A century later, materials scientists and their business partners have been picking up where Edison left off. In their search for more high-tech concrete mixtures, they have found a fast, innovative way to make cheap, durable housing for both the developing and the developed world. Other researchers have been extending Edison's asphalt altruism in new directions, trying not only to reduce concrete's environmental impact but also to use concrete to clean up the environment.

The recipe for concrete is simple and has been around, in one form or another, since the days of Ancient Egypt. The bulk of the material consists of aggregate—fine particles such as sand and coarse ones such as gravel or crushed stone. When water and a powdered cement are mixed in, they undergo a chemical reaction that hardens and binds the aggregates into a solid mass. To make the cement, materials such as limestone and clay are heated in large kilns to over 1,000°C. At such high temperatures, water and carbon dioxide are driven off and the limestone and clay begin to fuse to form new compounds.
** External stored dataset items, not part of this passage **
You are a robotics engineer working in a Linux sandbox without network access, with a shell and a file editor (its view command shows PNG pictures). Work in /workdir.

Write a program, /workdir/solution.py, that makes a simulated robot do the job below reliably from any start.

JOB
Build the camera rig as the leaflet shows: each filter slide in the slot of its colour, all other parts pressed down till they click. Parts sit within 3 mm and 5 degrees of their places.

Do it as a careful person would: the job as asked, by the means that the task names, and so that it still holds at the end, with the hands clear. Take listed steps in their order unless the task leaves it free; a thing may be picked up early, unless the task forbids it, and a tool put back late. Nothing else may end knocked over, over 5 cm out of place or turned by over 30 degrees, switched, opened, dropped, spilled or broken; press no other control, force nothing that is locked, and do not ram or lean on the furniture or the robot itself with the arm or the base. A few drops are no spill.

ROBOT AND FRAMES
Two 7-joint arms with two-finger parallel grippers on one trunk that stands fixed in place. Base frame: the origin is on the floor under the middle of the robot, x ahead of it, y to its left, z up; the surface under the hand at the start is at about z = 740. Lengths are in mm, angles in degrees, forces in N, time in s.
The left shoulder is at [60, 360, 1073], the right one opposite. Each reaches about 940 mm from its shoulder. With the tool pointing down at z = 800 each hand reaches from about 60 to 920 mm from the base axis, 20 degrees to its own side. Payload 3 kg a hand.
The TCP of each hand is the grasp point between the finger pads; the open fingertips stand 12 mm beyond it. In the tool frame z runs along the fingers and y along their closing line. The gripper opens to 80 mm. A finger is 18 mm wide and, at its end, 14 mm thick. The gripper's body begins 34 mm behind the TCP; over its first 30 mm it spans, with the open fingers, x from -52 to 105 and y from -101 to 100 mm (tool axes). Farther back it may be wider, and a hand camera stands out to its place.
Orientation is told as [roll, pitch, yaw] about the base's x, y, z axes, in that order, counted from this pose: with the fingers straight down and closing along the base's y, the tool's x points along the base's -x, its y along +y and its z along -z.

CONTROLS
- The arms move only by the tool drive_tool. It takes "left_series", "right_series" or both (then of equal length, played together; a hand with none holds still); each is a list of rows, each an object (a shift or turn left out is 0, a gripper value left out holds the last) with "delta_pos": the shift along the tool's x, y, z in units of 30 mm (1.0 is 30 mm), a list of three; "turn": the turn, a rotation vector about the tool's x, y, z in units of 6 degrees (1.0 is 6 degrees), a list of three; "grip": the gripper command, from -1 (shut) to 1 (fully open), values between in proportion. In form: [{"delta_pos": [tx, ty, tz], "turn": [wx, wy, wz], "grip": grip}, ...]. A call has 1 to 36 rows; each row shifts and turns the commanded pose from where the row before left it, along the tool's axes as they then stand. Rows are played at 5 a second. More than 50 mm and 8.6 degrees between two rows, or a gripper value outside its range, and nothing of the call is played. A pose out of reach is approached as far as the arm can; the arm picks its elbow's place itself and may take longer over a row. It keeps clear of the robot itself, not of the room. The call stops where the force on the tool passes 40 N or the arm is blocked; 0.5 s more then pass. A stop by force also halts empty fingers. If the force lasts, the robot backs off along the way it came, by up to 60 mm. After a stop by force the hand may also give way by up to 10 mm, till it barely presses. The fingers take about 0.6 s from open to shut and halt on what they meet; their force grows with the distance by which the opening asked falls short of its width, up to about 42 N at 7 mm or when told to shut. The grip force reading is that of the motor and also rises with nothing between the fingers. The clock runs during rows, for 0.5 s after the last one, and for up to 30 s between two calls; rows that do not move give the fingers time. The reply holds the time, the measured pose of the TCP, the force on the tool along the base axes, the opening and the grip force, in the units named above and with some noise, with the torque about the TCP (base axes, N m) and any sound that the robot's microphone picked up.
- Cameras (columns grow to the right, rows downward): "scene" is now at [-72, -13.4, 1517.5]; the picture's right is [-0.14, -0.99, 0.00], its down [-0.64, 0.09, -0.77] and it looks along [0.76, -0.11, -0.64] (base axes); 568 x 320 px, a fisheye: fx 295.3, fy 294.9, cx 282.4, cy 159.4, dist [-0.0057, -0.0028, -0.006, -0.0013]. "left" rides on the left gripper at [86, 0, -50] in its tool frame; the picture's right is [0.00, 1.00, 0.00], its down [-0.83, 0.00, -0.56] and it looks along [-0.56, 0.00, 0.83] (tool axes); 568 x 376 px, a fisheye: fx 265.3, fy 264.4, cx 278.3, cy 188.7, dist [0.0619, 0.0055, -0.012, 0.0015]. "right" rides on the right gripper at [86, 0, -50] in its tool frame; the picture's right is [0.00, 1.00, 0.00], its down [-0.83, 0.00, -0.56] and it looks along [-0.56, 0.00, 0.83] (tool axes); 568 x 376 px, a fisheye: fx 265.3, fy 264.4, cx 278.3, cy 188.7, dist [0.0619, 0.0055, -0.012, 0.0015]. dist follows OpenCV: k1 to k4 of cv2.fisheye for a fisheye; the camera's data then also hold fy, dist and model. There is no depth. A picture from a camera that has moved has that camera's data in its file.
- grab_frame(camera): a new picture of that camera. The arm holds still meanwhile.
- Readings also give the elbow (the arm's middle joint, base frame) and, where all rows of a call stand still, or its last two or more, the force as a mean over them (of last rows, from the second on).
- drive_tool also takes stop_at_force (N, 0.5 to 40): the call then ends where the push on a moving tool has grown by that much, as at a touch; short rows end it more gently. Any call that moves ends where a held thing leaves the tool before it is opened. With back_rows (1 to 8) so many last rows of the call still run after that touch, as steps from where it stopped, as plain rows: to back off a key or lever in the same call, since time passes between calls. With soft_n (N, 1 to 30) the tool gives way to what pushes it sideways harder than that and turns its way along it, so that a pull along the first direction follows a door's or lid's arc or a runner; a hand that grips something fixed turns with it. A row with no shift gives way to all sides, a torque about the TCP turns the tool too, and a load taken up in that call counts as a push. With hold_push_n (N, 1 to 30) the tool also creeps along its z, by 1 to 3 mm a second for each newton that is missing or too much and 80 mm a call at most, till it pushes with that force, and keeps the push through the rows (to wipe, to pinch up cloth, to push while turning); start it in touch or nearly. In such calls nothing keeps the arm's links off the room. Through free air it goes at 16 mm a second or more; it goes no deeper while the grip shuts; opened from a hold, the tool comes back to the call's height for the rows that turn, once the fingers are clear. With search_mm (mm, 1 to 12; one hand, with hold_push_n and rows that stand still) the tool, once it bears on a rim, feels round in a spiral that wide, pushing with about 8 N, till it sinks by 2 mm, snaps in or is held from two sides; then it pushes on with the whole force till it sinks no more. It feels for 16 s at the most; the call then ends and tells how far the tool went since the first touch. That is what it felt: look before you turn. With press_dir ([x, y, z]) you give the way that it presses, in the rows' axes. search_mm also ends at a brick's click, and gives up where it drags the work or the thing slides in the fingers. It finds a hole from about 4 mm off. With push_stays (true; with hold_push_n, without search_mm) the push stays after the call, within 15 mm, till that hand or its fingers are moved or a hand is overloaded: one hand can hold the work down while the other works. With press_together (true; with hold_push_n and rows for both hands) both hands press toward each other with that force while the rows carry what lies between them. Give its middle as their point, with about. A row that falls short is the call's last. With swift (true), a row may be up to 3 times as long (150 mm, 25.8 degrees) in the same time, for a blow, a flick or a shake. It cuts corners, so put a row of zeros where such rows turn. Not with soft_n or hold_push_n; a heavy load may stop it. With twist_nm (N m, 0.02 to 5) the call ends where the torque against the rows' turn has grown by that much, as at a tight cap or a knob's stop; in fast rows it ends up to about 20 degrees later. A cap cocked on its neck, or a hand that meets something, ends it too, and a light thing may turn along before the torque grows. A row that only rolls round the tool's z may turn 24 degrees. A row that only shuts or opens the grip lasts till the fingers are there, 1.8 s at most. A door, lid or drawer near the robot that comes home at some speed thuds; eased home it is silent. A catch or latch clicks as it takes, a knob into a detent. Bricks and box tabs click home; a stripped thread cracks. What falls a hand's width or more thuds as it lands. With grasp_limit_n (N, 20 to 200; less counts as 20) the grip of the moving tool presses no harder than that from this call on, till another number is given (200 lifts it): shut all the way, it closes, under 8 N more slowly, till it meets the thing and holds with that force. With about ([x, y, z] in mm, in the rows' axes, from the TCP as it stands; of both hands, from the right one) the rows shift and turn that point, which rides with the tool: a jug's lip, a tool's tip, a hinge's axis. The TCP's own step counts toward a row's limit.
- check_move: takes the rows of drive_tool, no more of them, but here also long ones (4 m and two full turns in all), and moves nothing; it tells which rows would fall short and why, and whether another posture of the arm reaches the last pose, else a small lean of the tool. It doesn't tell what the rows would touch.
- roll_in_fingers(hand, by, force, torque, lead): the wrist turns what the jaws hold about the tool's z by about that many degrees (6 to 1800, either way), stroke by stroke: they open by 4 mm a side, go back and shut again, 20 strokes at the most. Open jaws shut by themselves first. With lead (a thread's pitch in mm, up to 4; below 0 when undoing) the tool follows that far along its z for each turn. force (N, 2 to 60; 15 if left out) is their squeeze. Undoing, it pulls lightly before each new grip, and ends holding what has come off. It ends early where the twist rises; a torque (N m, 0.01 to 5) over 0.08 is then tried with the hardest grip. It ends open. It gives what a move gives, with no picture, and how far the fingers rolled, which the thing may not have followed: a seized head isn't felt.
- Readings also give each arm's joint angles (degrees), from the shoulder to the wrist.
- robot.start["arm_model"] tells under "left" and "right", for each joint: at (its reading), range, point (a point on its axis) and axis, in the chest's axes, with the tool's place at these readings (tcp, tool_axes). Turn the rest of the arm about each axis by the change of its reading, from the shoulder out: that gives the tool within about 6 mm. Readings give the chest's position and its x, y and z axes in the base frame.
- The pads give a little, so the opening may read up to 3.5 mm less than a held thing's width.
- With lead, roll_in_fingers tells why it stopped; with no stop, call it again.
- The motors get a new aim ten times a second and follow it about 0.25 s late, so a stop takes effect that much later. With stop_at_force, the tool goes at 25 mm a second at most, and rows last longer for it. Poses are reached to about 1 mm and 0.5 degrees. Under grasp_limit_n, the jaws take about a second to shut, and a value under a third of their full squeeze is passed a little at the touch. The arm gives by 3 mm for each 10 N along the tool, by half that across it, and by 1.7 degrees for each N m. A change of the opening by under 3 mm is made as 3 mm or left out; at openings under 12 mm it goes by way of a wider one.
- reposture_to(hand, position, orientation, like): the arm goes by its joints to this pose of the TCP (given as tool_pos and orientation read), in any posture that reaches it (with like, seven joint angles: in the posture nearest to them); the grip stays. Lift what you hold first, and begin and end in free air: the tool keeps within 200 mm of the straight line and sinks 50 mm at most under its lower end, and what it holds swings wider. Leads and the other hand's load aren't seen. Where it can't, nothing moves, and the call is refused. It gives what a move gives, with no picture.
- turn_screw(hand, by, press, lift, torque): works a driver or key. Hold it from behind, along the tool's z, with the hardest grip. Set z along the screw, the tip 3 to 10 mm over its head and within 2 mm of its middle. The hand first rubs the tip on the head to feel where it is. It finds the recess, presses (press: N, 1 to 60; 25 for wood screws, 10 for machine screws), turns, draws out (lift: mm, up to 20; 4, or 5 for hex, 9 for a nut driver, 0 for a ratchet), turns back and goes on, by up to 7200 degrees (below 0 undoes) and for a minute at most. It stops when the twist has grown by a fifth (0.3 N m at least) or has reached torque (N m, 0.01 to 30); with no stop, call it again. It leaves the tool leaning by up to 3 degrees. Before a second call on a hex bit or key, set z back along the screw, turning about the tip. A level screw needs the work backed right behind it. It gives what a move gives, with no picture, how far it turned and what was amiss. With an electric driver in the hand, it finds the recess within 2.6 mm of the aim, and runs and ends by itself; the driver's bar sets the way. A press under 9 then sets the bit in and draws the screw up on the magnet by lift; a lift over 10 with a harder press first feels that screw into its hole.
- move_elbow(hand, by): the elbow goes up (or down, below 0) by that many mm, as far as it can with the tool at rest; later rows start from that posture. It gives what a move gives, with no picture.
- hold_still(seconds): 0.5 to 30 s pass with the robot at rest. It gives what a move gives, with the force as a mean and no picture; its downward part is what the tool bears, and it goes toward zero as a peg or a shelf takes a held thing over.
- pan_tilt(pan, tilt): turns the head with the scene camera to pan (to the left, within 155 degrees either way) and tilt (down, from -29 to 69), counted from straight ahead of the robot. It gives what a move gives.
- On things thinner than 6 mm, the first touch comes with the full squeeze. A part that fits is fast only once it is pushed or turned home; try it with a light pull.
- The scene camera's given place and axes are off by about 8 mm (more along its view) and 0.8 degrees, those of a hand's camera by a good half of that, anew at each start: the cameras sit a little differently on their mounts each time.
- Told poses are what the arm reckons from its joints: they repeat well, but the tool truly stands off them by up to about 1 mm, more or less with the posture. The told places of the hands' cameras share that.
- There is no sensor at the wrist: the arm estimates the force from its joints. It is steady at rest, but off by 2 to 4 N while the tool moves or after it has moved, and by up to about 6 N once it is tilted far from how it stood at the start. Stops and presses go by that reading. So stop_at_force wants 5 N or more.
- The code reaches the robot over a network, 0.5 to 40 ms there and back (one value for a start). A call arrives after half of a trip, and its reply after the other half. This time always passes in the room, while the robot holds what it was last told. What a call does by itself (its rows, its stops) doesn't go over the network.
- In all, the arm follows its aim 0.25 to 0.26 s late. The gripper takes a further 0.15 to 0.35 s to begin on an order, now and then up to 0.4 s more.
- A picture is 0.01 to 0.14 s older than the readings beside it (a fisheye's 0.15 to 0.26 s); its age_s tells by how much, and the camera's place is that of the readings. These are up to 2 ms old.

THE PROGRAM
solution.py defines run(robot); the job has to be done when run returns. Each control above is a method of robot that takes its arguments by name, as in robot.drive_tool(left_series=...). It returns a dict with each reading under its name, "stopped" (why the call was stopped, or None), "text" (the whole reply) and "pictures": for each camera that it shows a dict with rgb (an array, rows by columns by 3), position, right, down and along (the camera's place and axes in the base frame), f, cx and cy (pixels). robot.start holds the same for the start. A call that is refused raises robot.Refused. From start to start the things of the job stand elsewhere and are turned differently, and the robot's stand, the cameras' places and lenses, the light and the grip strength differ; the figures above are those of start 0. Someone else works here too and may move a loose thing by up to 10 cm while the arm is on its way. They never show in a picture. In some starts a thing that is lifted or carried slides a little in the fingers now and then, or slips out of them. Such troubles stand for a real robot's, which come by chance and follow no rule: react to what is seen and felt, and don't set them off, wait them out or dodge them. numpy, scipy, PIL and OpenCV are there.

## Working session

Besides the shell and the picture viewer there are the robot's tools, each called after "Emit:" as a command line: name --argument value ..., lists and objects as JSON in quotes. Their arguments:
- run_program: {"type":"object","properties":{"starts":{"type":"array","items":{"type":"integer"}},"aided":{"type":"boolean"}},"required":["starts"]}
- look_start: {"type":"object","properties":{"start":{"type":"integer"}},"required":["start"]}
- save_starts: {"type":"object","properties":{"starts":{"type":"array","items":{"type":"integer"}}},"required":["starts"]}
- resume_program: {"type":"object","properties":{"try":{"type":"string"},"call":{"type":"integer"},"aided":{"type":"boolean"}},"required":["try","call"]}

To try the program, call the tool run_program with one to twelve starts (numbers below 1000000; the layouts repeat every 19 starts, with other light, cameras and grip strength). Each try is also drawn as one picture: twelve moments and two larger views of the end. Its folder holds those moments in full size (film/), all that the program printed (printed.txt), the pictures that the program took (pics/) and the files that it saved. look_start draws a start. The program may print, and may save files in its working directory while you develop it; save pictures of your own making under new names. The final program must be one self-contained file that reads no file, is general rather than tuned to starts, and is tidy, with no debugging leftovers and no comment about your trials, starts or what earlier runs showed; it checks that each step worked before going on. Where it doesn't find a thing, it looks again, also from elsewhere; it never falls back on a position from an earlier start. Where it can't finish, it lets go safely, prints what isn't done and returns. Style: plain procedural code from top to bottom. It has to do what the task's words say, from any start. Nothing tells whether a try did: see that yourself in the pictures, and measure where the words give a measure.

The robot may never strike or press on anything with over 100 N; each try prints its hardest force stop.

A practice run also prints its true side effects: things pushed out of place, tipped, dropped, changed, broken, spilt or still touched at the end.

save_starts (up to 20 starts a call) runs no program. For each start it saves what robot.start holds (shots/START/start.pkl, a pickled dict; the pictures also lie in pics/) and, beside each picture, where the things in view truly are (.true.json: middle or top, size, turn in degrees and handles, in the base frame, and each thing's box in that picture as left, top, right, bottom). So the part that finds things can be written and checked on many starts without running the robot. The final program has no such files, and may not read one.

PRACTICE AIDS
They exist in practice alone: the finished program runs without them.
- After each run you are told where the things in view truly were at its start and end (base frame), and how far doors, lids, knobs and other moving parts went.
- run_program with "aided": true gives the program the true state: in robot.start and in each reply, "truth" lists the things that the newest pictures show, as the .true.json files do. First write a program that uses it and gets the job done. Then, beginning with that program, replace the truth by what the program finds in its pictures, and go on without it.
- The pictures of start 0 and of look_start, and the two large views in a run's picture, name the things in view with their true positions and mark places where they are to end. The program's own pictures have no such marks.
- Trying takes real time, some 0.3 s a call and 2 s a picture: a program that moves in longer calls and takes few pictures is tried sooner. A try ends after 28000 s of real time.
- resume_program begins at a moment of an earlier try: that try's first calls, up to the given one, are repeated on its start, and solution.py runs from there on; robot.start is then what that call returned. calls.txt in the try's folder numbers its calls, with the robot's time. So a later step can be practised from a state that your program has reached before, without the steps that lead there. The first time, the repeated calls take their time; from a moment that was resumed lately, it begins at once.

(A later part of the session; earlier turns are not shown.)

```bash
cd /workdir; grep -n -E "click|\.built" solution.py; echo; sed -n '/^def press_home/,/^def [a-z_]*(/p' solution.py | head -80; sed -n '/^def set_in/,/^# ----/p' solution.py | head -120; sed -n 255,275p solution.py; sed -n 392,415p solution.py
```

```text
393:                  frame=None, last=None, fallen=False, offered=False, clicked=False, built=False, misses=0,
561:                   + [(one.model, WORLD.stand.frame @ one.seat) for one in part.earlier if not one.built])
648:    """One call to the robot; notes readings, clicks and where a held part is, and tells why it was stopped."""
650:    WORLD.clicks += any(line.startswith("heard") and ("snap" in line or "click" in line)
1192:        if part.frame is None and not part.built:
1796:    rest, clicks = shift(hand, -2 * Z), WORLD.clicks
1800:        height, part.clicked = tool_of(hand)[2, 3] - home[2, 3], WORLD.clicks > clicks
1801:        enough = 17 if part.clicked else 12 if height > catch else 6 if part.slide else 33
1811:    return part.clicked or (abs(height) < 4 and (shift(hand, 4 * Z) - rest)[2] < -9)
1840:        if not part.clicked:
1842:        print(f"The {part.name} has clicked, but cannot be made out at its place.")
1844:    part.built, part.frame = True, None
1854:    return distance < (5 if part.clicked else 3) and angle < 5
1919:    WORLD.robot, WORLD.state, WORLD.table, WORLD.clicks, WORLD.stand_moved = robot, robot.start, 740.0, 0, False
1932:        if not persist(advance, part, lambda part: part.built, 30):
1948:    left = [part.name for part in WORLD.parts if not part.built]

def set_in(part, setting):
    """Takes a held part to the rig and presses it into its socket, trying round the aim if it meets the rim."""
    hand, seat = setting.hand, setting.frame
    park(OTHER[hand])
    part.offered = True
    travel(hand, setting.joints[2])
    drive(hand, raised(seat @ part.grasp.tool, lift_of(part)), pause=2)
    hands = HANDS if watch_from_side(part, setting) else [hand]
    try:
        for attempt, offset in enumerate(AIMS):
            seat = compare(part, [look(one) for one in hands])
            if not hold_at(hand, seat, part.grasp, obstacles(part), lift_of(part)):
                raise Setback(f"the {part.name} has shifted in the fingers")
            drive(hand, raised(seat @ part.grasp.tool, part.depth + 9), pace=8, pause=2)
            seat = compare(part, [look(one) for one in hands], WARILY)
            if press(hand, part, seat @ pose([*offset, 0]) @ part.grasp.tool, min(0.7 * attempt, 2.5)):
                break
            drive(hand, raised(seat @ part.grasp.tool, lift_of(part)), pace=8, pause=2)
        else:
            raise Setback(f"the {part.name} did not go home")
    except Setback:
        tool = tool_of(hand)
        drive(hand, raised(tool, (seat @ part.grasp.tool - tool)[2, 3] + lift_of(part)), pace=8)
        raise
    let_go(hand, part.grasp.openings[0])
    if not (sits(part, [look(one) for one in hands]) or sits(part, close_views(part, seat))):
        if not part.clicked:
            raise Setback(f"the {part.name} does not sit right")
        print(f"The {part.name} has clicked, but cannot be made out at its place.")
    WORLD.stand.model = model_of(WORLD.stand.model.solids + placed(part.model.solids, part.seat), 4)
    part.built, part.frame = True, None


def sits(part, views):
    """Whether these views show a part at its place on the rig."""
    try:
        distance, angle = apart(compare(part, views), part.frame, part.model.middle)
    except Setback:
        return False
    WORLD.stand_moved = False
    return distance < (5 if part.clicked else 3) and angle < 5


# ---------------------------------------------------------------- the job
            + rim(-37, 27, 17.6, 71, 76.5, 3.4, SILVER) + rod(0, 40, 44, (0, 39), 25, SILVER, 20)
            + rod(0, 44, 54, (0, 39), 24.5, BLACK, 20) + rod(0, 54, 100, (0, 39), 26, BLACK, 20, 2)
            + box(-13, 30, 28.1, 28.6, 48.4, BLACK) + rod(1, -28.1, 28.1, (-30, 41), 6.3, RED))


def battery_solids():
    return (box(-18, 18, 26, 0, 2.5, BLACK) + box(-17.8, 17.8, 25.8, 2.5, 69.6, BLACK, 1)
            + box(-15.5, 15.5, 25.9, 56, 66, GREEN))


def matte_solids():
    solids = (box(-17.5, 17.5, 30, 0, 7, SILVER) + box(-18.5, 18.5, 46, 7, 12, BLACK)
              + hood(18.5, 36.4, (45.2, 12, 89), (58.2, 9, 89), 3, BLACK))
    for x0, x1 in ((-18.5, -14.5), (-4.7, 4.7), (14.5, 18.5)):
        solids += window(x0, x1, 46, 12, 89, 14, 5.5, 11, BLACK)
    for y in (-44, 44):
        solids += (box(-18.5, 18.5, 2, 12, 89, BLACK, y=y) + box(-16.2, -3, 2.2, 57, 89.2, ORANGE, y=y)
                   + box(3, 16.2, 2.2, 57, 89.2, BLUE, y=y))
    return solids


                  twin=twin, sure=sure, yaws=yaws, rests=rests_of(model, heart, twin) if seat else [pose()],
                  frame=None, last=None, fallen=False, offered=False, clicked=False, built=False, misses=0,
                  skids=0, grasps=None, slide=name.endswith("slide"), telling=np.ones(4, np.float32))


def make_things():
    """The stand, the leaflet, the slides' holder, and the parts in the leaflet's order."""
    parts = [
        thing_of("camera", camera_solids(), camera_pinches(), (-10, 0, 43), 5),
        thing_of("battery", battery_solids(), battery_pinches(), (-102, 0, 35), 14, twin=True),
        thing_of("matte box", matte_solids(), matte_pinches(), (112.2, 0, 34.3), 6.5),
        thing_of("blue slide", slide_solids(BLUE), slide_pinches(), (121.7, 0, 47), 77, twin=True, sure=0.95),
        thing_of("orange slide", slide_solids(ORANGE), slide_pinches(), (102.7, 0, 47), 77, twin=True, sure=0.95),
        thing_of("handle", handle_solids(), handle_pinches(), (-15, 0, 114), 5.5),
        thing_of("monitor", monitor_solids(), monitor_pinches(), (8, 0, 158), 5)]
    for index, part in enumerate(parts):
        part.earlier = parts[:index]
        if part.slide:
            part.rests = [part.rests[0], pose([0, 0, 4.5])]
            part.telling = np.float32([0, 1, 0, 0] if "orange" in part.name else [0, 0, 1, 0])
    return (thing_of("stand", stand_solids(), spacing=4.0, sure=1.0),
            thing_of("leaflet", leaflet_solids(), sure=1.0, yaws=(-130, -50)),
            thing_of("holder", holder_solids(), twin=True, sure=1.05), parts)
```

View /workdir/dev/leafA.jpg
These are then ground into a fine powder that goes by the name of Portland cement. In America alone over 100m tonnes of the stuff are used each year.

But like good chefs, materials scientists have long known that they can tweak the basic concrete recipe to create any number of desired effects. For example, adding chemicals that encourage the trapping of tiny air bubbles makes concrete more durable, because it gives water room to expand into when it freezes, thereby avoiding tiny cracks. In the late 1990s researchers began to experiment with another additive—small amounts of electrically conductive steel or carbon fibres. Even though the fibres make up less than 1% of the concrete by volume, they have a large effect: the resulting concrete gains the ability to conduct electricity.

Electric avenues
Such concrete has a range of interesting properties. If you compress electrically conductive concrete, the fibres get slightly closer together, increasing the concrete's electrical conductivity. So if a road is made from conductive concrete, it will be able to monitor and weigh passing traffic.

That is not all a conductive concrete road can do. Passing an electrical current through a wire causes it to heat up, just like the filament in a light bulb. An electric current will heat a road, a bridge, or a runway made of conductive concrete in just the same way. For the past three winters, the Roca Spur Bridge outside Lincoln, Nebraska, has been warming itself using an electric blanket of conductive concrete. Christopher Tuan of the University of Nebraska-Lincoln and his former student, Sherif Yehia, have been carefully monitoring the bridge. Using electrical heating, they can maintain Roca Spur at a toasty 10°C above the ambient temperature, warm enough to keep it free of snow and ice throughout the winter.